The CK2 holoenzyme is a heterotetramer composed of two catalytic (α and/or α′) subunits and two regulatory β subunits. The β subunit stimulates the catalytic activity of the α or α′ subunit, thereby mediating tetramer formation and substrate recognition [16]. The expression level of CK2 is greatly enhanced in a variety of tumor or leukemic cells [17–19]. The biological role of CK2 has been extensively studied in diverse organisms. KIN-3 and KIN-10, the C. elegans orthologs of CK2α and CK2β, respectively, are known to be expressed ubiquitously in multiple tissues [20, 21]. In this study, we characterized the role of CK2 as a positive regulator of longevity in worms. We found that CK2 activity decreases with advancing age and that downregulation of CK2 activity by kin-10 RNAi causes expression of age-related biomarkers and lifespan reduction. This study provides the first evidence that age-dependent downregulation of CK2 activity may be a possible regulator of lifespan in C. elegans.
RESULTS
In C. elegans, CK2 activity is downregulated with advancing age, and kin-10 knockdown reduces lifespan and pumping rate
We first examined whether CK2 catalytic activity in C. elegans was modulated with advancing age. The phosphotransferase activity of CK2 decreased by 70% in worms at day 8 compared to worms at day 1 (Figure 1A). To investigate whether CK2 regulates the longevity of C. elegans, we compared the lifespan of worms treated with kin-10 RNAi with that of worms treated with empty vector control (L4440) RNAi. The phenotype of kin-3 RNAi was lethal under our experimental conditions. The growth rate of kin-10 RNAi worms was almost the same as that of wild-type worms (data not shown). CK2 phosphotransferase activity in kin-10 RNAi worms was reduced by approximately 50% compared to that of control RNAi worms (Figure 1B). After kin-10 RNAi treatment, the maximum lifespan of the worms was shortened from 24 to 17 days, and the median lifespan decreased from 16 to 10 days (Figure 1C; see also Supplemental Figure 1).
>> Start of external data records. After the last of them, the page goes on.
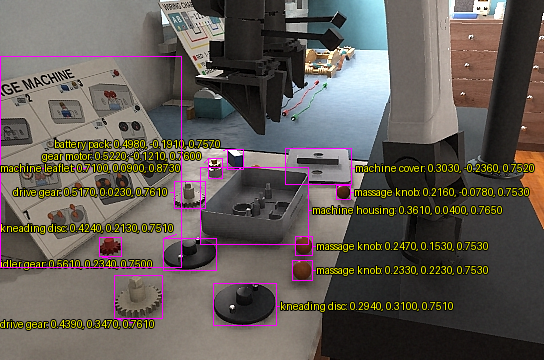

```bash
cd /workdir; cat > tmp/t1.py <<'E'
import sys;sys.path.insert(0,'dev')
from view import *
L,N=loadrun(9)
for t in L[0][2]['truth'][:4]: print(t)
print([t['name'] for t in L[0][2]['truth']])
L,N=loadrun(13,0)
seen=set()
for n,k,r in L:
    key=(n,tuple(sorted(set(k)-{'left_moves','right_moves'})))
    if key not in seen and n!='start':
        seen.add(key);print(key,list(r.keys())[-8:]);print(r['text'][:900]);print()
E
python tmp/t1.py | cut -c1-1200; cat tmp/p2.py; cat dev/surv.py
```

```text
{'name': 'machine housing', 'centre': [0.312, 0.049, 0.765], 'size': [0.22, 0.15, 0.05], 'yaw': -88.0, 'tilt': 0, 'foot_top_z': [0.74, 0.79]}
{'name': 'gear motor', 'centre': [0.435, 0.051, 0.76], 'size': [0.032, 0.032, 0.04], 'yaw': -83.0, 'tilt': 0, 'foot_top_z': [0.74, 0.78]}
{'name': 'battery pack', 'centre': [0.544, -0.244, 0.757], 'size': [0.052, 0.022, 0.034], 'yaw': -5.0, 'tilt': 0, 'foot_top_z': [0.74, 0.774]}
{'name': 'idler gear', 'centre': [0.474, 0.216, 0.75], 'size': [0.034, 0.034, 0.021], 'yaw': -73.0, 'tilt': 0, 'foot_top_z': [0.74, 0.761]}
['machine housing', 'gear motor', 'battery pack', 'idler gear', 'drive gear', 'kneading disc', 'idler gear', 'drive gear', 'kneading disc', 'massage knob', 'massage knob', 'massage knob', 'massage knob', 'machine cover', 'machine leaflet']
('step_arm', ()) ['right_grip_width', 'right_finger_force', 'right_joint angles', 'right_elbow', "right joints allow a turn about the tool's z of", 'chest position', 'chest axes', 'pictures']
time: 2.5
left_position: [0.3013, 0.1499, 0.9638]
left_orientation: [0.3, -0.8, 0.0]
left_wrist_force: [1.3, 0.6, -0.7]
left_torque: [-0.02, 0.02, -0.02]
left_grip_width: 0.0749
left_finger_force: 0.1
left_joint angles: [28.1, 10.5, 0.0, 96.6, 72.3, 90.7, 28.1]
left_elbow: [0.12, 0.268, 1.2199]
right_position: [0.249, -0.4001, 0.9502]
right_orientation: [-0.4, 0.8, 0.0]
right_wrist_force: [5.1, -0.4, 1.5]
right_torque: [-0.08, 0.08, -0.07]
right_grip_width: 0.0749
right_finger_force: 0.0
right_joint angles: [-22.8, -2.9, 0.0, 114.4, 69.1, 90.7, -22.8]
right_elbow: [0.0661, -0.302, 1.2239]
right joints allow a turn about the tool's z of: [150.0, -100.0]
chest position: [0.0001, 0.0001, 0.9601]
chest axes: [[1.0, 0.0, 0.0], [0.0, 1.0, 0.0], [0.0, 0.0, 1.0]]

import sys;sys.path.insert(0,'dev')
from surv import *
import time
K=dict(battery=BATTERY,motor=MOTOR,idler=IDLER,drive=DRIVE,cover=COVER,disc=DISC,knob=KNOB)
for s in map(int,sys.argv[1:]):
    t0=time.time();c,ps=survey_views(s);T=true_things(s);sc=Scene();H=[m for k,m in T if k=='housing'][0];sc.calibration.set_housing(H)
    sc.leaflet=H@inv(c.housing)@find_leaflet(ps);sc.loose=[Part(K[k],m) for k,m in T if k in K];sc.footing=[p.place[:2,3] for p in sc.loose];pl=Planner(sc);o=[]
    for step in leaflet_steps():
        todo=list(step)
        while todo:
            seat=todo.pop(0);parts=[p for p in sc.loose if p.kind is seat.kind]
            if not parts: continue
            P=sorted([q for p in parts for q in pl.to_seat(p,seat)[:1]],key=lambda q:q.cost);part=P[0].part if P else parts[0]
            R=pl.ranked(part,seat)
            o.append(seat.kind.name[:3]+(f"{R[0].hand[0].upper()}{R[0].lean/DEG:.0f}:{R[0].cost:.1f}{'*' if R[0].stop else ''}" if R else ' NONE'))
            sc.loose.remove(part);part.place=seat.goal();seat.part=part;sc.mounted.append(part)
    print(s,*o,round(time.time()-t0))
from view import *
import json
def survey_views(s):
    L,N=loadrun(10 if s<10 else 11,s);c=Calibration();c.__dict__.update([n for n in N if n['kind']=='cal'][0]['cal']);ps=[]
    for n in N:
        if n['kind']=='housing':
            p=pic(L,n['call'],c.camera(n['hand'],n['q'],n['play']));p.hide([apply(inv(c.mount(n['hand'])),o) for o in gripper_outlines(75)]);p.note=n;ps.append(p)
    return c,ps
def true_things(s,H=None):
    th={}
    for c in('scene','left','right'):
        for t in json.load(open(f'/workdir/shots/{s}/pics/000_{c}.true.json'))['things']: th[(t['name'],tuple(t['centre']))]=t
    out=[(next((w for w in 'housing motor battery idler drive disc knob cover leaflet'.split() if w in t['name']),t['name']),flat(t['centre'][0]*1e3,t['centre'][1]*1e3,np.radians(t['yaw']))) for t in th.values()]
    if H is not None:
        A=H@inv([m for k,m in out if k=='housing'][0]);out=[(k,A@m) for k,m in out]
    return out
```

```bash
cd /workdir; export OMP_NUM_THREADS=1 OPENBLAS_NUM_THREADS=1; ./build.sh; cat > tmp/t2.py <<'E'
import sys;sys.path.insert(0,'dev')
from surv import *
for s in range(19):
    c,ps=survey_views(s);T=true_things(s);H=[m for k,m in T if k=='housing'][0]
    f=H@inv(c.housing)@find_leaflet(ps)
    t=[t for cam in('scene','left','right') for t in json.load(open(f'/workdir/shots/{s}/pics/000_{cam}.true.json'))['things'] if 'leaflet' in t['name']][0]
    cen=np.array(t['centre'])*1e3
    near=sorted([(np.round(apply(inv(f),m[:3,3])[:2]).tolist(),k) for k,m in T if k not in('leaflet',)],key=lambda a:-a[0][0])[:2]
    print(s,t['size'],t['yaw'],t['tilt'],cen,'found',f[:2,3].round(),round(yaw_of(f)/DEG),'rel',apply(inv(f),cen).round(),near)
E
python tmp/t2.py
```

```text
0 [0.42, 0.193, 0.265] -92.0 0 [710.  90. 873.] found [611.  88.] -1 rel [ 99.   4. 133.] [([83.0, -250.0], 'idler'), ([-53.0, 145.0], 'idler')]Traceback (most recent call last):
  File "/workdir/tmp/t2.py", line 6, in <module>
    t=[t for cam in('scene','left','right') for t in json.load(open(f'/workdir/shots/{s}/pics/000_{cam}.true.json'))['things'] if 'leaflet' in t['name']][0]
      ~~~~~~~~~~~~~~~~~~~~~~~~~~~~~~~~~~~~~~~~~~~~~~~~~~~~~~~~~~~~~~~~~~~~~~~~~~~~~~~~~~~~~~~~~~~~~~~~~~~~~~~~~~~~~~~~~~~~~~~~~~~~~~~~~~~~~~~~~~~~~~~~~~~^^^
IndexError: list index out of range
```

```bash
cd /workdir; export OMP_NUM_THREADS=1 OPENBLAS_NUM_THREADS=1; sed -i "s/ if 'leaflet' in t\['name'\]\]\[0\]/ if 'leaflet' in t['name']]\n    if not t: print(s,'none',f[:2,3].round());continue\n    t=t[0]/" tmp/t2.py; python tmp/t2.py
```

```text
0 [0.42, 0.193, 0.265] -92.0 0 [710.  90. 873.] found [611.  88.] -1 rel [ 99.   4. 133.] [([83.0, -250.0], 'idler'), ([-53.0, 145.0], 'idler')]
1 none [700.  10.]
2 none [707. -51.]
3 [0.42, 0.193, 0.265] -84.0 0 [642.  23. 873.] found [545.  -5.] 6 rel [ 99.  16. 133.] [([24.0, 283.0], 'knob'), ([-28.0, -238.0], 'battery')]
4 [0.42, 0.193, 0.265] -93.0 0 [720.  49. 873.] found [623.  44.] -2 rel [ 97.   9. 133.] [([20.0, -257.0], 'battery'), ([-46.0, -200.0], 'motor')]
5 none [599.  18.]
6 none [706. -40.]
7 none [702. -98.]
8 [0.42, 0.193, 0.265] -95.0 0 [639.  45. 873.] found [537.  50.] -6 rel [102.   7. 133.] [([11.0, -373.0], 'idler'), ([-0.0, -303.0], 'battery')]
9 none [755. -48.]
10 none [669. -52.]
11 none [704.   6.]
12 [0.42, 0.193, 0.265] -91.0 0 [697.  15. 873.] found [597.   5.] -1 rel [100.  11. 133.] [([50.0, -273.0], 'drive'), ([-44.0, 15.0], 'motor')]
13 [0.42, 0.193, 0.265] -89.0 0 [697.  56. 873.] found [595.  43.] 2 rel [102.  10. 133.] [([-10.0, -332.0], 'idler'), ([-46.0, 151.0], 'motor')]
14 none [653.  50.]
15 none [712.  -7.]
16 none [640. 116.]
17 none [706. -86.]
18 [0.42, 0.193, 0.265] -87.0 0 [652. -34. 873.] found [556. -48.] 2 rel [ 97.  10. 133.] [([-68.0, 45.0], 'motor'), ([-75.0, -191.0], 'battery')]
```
We also carried out lifespan assays using worms with kin-10 RNAi only during adulthood and observed similarly shortened lifespans (Supplemental Figure 2A). This result eliminates the possibility that downregulation of kin-10 during larval development harmfully affected the health of worms and consequently decreased their longevity during adulthood. We next investigated the effect of kin-10 knockdown on the worms’ pharyngeal pumping. Compared with that of worms at day 1 of adulthood, the pumping rate was much lower in worms at day 8 of adulthood. However, pumping rates further decreased in worms fed with kin-10 RNAi (Figure 1D). Therefore, the results suggest that CK2 may function as a positive regulator of aging in C. elegans.
Kin-10 knockdown increases lipofuscin and fat accumulation in C. elegans
Increased lipofuscin and fat accumulation are also associated with accelerated aging [1]. To investigate the effect of kin-10 on lipofuscin accumulation in worms, lipofuscin accumulation was determined by autofluorescence [22]. Autofluorescence significantly increased with age but also increased in kin-10 RNAi worms relative to control RNAi worms (Figure 2A). To exclude the effect of kin-10 on lipofuscin accumulation during development, we examined worms fed with kin-10 RNAi only during adulthood and observed similar lipofuscin accumulation (Supplemental Figure 2B). Nile red staining indicated that kin-10 RNAi stimulated fat accumulation in the worms (Figure 2B). Therefore, these results suggest that kin-10 downregulation induced biomarkers of aging in C. elegans.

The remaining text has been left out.